The JNH alleged that even though the N.C.Hills Autonomous Council (NCHAC) had unanimously approved changing the name to Dima Hasao Raji and had sent the proposal to Dispur for approval, the State government had been delaying the process.
"The current mayhem of violence allegedly between the Dimasa and Zeme Nagas is believed to be a result of the effort of the North Cachar Hills Autonomous Council in changing the name of the district to Dima Hasao Raji.
Such an act has also been viewed as a discrimination by the majority Dimasas on the smaller minority groups.
However, the ground reality and the statistics speak contrary to such claims.
For instance, the NCHAC is the only entity that has provided opportunity of representation to smaller ethnic groups by accommodating seats in the NCHAC," the JNH memorandum stated.

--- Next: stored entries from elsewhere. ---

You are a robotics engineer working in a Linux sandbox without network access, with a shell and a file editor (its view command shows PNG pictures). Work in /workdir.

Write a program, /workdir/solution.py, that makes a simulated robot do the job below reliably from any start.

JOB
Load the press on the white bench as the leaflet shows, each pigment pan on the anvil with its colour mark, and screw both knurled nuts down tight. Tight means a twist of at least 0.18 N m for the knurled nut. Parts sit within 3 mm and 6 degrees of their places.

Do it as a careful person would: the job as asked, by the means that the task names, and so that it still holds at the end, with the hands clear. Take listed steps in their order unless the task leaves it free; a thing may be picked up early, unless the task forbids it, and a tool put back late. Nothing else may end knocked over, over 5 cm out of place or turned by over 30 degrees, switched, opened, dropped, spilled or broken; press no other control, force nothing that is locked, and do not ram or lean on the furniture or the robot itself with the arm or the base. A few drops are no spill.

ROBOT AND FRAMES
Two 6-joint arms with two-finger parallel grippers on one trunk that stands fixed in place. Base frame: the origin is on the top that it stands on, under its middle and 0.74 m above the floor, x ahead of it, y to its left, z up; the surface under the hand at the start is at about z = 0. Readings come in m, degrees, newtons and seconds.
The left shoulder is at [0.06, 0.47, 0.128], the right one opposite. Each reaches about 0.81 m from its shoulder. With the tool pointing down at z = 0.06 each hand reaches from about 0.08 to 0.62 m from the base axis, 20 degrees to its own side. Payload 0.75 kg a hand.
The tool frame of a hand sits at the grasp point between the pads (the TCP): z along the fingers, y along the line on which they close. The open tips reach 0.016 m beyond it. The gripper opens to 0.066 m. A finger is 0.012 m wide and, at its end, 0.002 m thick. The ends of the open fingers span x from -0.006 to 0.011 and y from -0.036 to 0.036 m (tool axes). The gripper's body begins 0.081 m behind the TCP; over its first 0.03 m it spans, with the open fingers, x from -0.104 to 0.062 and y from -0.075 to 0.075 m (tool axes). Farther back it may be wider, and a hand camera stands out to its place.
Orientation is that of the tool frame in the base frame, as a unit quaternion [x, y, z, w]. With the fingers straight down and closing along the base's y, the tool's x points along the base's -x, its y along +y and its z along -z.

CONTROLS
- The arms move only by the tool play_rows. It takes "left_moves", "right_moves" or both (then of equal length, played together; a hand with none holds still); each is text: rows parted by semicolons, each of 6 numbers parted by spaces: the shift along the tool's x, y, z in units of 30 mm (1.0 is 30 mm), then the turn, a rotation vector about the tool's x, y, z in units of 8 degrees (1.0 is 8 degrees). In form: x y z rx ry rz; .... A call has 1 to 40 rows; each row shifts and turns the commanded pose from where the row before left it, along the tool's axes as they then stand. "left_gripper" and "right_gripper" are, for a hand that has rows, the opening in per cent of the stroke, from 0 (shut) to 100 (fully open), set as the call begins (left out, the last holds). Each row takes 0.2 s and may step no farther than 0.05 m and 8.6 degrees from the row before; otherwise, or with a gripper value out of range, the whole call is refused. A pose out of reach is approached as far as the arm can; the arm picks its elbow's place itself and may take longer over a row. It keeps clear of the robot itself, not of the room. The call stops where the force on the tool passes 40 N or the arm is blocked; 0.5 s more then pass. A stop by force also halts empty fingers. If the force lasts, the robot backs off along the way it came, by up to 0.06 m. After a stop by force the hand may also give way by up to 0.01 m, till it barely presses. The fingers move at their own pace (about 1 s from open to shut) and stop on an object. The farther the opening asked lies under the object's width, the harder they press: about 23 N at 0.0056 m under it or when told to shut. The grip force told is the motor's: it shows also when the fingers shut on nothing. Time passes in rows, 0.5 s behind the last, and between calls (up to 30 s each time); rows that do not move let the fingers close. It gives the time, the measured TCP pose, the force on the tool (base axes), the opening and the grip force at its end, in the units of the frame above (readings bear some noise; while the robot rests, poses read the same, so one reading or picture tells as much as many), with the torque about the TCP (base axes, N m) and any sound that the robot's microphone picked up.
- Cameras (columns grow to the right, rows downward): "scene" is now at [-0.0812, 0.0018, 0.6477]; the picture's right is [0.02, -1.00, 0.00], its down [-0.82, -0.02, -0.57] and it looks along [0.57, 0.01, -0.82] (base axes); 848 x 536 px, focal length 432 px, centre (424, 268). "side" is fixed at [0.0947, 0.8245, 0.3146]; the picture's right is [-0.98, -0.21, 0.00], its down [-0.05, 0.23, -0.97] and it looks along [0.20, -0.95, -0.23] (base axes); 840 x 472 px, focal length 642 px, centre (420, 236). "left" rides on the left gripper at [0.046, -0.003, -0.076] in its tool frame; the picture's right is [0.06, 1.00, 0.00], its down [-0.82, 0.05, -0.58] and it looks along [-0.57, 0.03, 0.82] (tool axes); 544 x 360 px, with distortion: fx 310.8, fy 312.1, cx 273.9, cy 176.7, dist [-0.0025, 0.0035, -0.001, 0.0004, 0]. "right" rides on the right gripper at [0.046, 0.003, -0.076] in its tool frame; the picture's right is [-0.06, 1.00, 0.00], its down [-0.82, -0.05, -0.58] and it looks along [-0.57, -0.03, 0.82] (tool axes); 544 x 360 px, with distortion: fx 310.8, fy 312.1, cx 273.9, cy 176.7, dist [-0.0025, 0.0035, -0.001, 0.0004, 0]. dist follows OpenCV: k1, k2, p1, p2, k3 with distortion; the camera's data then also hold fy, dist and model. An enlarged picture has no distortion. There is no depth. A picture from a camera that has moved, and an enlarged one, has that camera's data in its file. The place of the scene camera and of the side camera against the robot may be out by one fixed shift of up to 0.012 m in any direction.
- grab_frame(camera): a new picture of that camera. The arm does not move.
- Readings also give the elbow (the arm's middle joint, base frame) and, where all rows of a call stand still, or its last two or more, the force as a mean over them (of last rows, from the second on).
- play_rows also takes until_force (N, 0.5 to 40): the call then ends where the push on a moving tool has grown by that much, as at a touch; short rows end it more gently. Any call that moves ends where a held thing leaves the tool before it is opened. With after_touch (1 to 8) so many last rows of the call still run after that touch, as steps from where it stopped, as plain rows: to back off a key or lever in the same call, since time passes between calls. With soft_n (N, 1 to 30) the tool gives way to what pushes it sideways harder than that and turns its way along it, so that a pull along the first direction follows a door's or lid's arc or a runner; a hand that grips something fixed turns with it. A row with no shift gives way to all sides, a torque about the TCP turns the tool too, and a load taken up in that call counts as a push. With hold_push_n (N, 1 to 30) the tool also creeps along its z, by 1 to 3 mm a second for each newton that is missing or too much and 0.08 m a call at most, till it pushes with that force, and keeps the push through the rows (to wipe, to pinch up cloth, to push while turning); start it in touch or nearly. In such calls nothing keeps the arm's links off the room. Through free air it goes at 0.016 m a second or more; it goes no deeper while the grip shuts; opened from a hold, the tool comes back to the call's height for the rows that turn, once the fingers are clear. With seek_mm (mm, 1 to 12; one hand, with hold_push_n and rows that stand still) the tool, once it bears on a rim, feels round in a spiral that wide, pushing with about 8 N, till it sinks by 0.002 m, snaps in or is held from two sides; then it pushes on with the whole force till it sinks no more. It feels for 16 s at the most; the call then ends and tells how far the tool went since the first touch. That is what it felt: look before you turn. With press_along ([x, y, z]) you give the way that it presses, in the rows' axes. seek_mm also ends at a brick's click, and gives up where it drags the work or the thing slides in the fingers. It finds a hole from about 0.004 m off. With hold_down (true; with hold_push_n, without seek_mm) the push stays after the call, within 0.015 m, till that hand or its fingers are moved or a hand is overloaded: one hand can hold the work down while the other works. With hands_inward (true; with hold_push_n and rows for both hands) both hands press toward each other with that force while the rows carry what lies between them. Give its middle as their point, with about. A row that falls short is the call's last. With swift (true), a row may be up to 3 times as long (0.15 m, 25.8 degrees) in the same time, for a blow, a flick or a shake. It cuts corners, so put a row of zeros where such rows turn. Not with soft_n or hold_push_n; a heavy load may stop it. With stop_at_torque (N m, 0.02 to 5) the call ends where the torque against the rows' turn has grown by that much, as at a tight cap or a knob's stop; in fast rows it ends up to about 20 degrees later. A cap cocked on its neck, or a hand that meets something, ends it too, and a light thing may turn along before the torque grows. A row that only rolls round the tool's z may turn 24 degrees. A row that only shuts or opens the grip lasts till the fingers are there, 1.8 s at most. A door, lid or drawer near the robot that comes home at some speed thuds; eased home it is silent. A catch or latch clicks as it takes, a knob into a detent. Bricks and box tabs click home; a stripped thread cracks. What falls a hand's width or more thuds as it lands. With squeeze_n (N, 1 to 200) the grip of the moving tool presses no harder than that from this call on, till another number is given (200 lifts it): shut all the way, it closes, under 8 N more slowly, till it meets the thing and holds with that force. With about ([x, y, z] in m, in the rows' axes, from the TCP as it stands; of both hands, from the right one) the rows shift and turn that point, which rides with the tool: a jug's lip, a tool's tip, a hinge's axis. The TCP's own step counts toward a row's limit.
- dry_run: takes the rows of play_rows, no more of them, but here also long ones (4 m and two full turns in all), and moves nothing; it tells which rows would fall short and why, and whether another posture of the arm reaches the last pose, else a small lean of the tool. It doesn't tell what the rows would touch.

The JNH alleged that the Zeme Nagas had always opposed changing the name of the district "as they see it as an impediment to the Greater Nagalim design of the National Socialist Council of Nagaland [NSCN]".
"On the other hand, the Kuki-Chin Christian communities have always fished in troubled waters.
They have time and again proved that they disapprove of anything proposed by the Hindu Dimasas.
It is religious for them to oppose the Hindu Dimasas.
Individually they are very small communities, but they form into a religious conglomeration which is communal and dangerous and succumbing to their demands will be a bad precedent," the JNH
said.
The Zeme Council, on the other hand, alleged that the Dimasas have complete control over the autonomous council and all developmental works are monopolised by them while the Zeme areas are left without development.
About the current spate of clashes between the two communities, the Council said that although there was no enmity, armed groups of the Dimasas were indulging in an ethnic cleansing of the Zeme Nagas.
The JNH, in its memorandum, also urged the Centre to expedite peace talks with the Dima Halam Daogah (ceasefire group) and include the Dima Halam Daogah (Jewel) in the peace process.
It also wanted both factions of the NSCN to be flushed out from the district for restoration of normality.